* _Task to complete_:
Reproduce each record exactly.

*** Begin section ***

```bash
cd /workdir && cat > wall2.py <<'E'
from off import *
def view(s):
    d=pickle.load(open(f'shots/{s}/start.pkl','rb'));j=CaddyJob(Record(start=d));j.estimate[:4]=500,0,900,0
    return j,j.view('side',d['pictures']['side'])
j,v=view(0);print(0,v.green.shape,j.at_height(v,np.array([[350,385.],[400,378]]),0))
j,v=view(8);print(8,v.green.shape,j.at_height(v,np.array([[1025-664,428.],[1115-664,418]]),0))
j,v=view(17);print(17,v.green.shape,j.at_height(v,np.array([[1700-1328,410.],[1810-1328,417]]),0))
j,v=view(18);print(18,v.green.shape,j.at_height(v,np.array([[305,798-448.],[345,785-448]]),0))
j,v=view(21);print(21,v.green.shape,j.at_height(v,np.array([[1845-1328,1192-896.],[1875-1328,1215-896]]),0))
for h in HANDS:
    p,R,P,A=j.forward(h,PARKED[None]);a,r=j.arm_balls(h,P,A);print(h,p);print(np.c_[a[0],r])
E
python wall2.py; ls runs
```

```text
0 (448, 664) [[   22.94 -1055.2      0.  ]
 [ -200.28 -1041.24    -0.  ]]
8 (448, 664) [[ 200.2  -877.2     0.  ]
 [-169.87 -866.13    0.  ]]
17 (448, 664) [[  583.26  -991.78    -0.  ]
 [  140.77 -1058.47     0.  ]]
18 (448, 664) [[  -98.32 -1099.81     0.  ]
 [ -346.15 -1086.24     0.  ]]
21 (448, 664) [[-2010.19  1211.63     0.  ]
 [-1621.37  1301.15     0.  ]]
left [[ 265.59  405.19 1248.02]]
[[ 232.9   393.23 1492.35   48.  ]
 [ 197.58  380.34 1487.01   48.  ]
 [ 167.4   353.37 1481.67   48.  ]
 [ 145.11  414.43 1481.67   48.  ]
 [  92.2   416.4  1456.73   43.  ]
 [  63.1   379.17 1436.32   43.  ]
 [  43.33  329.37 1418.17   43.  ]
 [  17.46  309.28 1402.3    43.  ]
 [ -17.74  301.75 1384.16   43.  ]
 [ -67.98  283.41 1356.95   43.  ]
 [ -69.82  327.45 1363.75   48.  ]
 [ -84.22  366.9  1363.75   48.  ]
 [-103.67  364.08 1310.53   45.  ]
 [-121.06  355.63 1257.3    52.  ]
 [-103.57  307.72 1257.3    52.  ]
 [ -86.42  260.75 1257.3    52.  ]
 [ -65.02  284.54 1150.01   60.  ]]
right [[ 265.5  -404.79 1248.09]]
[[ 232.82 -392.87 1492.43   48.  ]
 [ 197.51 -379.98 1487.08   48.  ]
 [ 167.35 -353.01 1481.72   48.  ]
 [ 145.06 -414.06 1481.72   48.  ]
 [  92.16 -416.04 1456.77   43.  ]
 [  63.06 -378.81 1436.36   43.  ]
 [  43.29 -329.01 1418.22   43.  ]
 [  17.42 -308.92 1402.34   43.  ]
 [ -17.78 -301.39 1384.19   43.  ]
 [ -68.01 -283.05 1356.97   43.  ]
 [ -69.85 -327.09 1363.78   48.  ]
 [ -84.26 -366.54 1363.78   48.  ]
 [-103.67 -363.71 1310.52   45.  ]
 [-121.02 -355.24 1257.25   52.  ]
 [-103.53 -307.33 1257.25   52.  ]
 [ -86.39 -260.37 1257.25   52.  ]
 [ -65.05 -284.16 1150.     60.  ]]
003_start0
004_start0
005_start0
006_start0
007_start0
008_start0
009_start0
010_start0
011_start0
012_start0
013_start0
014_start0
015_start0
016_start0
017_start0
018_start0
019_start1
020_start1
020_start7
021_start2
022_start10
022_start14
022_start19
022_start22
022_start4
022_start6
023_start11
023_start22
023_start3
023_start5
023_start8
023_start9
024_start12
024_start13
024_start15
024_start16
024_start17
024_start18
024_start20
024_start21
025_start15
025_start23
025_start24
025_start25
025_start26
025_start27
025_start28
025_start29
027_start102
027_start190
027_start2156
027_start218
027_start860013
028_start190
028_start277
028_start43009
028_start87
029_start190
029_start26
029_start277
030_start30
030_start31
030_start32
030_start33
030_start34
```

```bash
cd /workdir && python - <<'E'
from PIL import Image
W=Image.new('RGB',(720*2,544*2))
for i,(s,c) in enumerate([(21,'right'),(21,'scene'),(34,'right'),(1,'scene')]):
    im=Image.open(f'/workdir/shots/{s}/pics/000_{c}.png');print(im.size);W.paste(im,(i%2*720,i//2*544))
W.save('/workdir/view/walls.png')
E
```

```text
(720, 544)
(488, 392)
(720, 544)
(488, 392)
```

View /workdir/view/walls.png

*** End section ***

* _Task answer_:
```bash
cd /workdir && cat > wall2.py <<'E'
from off import *
def view(s):
    d=pickle.load(open(f'shots/{s}/start.pkl','rb'));j=CaddyJob(Record(start=d));j.estimate[:4]=500,0,900,0
    return j,j.view('side',d['pictures']['side'])
j,v=view(0);print(0,v.green.shape,j.at_height(v,np.array([[350,385.],[400,378]]),0))
j,v=view(8);print(8,v.green.shape,j.at_height(v,np.array([[1025-664,428.],[1115-664,418]]),0))
j,v=view(17);print(17,v.green.shape,j.at_height(v,np.array([[1700-1328,410.],[1810-1328,417]]),0))
j,v=view(18);print(18,v.green.shape,j.at_height(v,np.array([[305,798-448.],[345,785-448]]),0))
j,v=view(21);print(21,v.green.shape,j.at_height(v,np.array([[1845-1328,1192-896.],[1875-1328,1215-896]]),0))
for h in HANDS:
    p,R,P,A=j.forward(h,PARKED[None]);a,r=j.arm_balls(h,P,A);print(h,p);print(np.c_[a[0],r])
E
python wall2.py; ls runs
```

```text
0 (448, 664) [[   22.94 -1055.2      0.  ]
 [ -200.28 -1041.24    -0.  ]]
8 (448, 664) [[ 200.2  -877.2     0.  ]
 [-169.87 -866.13    0.  ]]
17 (448, 664) [[  583.26  -991.78    -0.  ]
 [  140.77 -1058.47     0.  ]]
18 (448, 664) [[  -98.32 -1099.81     0.  ]
 [ -346.15 -1086.24     0.  ]]
21 (448, 664) [[-2010.19  1211.63     0.  ]
 [-1621.37  1301.15     0.  ]]
left [[ 265.59  405.19 1248.02]]
[[ 232.9   393.23 1492.35   48.  ]
 [ 197.58  380.34 1487.01   48.  ]
 [ 167.4   353.37 1481.67   48.  ]
 [ 145.11  414.43 1481.67   48.  ]
 [  92.2   416.4  1456.73   43.  ]
 [  63.1   379.17 1436.32   43.  ]
 [  43.33  329.37 1418.17   43.  ]
 [  17.46  309.28 1402.3    43.  ]
 [ -17.74  301.75 1384.16   43.  ]
 [ -67.98  283.41 1356.95   43.  ]
 [ -69.82  327.45 1363.75   48.  ]
 [ -84.22  366.9  1363.75   48.  ]
 [-103.67  364.08 1310.53   45.  ]
 [-121.06  355.63 1257.3    52.  ]
 [-103.57  307.72 1257.3    52.  ]
 [ -86.42  260.75 1257.3    52.  ]
 [ -65.02  284.54 1150.01   60.  ]]
right [[ 265.5  -404.79 1248.09]]
[[ 232.82 -392.87 1492.43   48.  ]
 [ 197.51 -379.98 1487.08   48.  ]
 [ 167.35 -353.01 1481.72   48.  ]
 [ 145.06 -414.06 1481.72   48.  ]
 [  92.16 -416.04 1456.77   43.  ]
 [  63.06 -378.81 1436.36   43.  ]
 [  43.29 -329.01 1418.22   43.  ]
 [  17.42 -308.92 1402.34   43.  ]
 [ -17.78 -301.39 1384.19   43.  ]
 [ -68.01 -283.05 1356.97   43.  ]
 [ -69.85 -327.09 1363.78   48.  ]
 [ -84.26 -366.54 1363.78   48.  ]
 [-103.67 -363.71 1310.52   45.  ]
 [-121.02 -355.24 1257.25   52.  ]
 [-103.53 -307.33 1257.25   52.  ]
 [ -86.39 -260.37 1257.25   52.  ]
 [ -65.05 -284.16 1150.     60.  ]]
003_start0
004_start0
005_start0
006_start0
007_start0
008_start0
009_start0
010_start0
011_start0
012_start0
013_start0
014_start0
015_start0
016_start0
017_start0
018_start0
019_start1
020_start1
020_start7
021_start2
022_start10
022_start14
022_start19
022_start22
022_start4
022_start6
023_start11
023_start22
023_start3
023_start5
023_start8
023_start9
024_start12
024_start13
024_start15
024_start16
024_start17
024_start18
024_start20
024_start21
025_start15
025_start23
025_start24
025_start25
025_start26
025_start27
025_start28
025_start29
027_start102
027_start190
027_start2156
027_start218
027_start860013
028_start190
028_start277
028_start43009
028_start87
029_start190
029_start26
029_start277
030_start30
030_start31
030_start32
030_start33
030_start34
```

```bash
cd /workdir && python - <<'E'
from PIL import Image
W=Image.new('RGB',(720*2,544*2))
for i,(s,c) in enumerate([(21,'right'),(21,'scene'),(34,'right'),(1,'scene')]):
    im=Image.open(f'/workdir/shots/{s}/pics/000_{c}.png');print(im.size);W.paste(im,(i%2*720,i//2*544))
W.save('/workdir/view/walls.png')
E
```

```text
(720, 544)
(488, 392)
(720, 544)
(488, 392)
```

View /workdir/view/walls.png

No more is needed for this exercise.